As a point of general interest, I wanted to tell you all a little bit about a retrofit I completed last year. This is perhaps a little bit more expensive than the typical hobbyist would discuss, but as far as I am concerned, my machining business is just a "hobby gone wild" anyway
10 years ago I bought a Graziano lathe that was already retrofitted with a Bandit 1 controller. This was my very first escapade into cnc.
That controller was old when I bought it and I managed to resusitate it several times, but I finally bit the bullet and decided to redo the control with a PC based CNC called CNC Professional from CamSoftCorp.
This was quite the undertaking for me, as I live in a rural community in north-eastern Saskatchewan (Canada) and there is no technical help available in this community. I am the cnc guru here, I guess
Anyways, I got the rewiring done, I reused the existing servo motors, I simply replaced the X axis encoder with a high precision Sony magnescale ( .00005" resolution) to improve the positioning accuracy. The precision required on the X axis is much higher than Z of course, so I thought this would save me some money, just souping up the X axis.

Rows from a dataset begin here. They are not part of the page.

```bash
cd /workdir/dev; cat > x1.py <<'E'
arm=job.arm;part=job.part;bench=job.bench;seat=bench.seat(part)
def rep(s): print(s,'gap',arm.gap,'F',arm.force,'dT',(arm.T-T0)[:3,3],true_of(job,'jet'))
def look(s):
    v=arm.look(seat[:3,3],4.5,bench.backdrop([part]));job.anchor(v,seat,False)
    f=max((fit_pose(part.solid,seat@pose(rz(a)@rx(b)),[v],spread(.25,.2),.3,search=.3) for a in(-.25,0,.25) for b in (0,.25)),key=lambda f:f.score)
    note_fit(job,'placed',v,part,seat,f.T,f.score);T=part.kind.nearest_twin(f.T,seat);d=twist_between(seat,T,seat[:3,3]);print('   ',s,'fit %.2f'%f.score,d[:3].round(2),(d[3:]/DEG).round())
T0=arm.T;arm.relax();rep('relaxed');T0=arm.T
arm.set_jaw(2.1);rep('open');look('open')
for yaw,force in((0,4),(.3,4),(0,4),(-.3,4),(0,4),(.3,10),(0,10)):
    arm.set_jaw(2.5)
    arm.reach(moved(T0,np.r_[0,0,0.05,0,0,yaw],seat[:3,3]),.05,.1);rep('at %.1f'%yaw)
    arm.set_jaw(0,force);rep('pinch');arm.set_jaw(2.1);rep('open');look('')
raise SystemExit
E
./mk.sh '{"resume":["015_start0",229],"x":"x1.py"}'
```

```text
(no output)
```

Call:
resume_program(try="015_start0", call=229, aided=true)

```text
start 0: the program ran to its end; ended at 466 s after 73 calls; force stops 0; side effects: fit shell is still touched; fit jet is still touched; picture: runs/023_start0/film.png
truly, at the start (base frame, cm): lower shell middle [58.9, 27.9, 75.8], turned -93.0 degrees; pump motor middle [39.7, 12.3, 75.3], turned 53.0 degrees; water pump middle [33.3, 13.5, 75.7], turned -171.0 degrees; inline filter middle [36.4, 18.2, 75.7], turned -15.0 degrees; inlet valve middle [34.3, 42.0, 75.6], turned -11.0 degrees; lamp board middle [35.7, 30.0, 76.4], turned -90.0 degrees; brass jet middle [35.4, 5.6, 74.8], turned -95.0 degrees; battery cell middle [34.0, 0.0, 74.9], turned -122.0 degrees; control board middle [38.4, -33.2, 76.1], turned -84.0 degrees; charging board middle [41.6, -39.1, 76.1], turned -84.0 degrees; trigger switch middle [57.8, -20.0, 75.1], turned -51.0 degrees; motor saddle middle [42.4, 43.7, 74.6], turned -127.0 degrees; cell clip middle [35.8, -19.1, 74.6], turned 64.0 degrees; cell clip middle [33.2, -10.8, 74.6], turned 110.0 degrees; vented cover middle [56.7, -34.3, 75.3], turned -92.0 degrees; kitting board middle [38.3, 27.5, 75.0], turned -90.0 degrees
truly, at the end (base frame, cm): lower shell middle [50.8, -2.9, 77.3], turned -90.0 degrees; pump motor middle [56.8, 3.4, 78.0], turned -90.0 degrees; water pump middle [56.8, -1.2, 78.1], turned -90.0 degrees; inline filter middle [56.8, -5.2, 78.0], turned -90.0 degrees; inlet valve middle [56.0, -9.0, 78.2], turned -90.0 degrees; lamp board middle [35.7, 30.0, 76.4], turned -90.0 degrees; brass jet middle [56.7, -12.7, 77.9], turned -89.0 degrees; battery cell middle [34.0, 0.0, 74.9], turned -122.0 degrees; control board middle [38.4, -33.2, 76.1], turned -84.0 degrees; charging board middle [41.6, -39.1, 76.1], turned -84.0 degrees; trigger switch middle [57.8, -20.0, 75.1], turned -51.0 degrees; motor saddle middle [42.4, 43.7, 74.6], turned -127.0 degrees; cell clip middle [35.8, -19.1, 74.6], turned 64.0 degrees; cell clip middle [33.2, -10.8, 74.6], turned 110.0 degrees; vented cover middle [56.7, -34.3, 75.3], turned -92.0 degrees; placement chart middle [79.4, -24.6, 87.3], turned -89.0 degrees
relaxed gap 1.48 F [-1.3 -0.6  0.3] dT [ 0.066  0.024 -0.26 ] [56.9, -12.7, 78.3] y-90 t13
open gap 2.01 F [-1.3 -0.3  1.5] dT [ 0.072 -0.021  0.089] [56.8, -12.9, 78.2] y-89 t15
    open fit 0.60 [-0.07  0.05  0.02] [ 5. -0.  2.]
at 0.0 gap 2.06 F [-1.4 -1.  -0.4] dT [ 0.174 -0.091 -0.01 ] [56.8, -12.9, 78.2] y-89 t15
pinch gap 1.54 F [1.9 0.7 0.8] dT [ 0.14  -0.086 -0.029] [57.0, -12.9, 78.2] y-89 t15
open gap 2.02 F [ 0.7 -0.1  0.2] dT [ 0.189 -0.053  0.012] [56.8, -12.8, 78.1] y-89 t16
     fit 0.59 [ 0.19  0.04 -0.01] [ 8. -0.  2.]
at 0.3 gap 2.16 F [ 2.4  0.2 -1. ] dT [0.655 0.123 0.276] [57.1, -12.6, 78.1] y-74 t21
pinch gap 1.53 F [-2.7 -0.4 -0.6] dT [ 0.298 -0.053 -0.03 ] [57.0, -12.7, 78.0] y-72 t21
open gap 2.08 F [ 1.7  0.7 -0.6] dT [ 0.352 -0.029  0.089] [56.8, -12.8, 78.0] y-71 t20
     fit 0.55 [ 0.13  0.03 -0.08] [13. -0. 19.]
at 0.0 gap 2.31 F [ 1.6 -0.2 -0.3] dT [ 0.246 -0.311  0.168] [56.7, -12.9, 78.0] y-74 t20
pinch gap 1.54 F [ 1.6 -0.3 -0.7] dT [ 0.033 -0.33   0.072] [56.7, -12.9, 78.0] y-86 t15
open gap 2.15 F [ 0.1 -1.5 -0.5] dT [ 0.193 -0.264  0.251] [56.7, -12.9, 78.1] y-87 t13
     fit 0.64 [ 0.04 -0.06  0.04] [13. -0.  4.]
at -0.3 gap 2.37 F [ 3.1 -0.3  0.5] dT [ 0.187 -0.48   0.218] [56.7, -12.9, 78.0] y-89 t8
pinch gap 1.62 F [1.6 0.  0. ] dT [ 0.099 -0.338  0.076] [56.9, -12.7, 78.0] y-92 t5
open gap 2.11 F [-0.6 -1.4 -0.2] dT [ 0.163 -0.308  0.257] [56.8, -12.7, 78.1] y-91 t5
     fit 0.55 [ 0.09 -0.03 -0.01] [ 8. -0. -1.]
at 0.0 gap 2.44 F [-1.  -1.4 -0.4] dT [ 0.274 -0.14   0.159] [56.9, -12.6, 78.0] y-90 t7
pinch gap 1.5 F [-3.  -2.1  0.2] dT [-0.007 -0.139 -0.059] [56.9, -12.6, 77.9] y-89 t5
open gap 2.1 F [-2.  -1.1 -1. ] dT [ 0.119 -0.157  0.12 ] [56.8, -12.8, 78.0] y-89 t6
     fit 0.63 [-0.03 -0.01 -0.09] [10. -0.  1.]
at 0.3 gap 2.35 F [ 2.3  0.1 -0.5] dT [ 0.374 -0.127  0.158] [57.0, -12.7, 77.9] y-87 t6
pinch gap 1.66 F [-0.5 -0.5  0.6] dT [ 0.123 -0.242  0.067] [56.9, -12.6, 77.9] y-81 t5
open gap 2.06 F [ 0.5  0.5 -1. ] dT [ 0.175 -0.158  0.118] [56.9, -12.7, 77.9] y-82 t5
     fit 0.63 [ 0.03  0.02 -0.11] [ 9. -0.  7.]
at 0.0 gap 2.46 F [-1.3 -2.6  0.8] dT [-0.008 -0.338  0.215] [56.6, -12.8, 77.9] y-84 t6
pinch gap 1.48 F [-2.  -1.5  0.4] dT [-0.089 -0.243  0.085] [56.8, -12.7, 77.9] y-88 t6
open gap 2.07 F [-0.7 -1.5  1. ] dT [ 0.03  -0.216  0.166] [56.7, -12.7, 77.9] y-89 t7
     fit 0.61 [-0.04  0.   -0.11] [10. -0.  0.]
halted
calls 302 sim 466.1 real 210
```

The software I first started out with from CamsoftCorp was actually the cheaper version "CNC-Lite" they call it, but I later found that some of the features that I wanted to have required the more expensive CNC Professional package, so I upgraded.
I purchased a 3 axis 1832 Galil motion controller card and interconnect box from CamSoftcorp. I had an old 300mhz PC laying around which I used for the controller, I later upgraded that to an AMD 550 which is what it currently uses.
Then I got into writing logic for the user interface. Although their software packages ships in a "ready to run" state, it wasn't as safe or as foolproof as I wanted. The great thing about getting this PCbased cnc, is that I could rewrite and modify the graphical user interface to do whatever I wanted. This was a great treat for a tinkerer like me.
So I wrote logic and tested it at the machine off and on for about a year and a half, before I got everything close to perfection. I estimate I spent 500 hours on the project, but the results were worth it. I use the machine to this day, and I am very pleased with it. Best of all, it is fool-proof enough that it makes an excellent trainer lathe for a novice. I've designed every safety method I can think of into the logic, so its almost hard to make a mistake using it.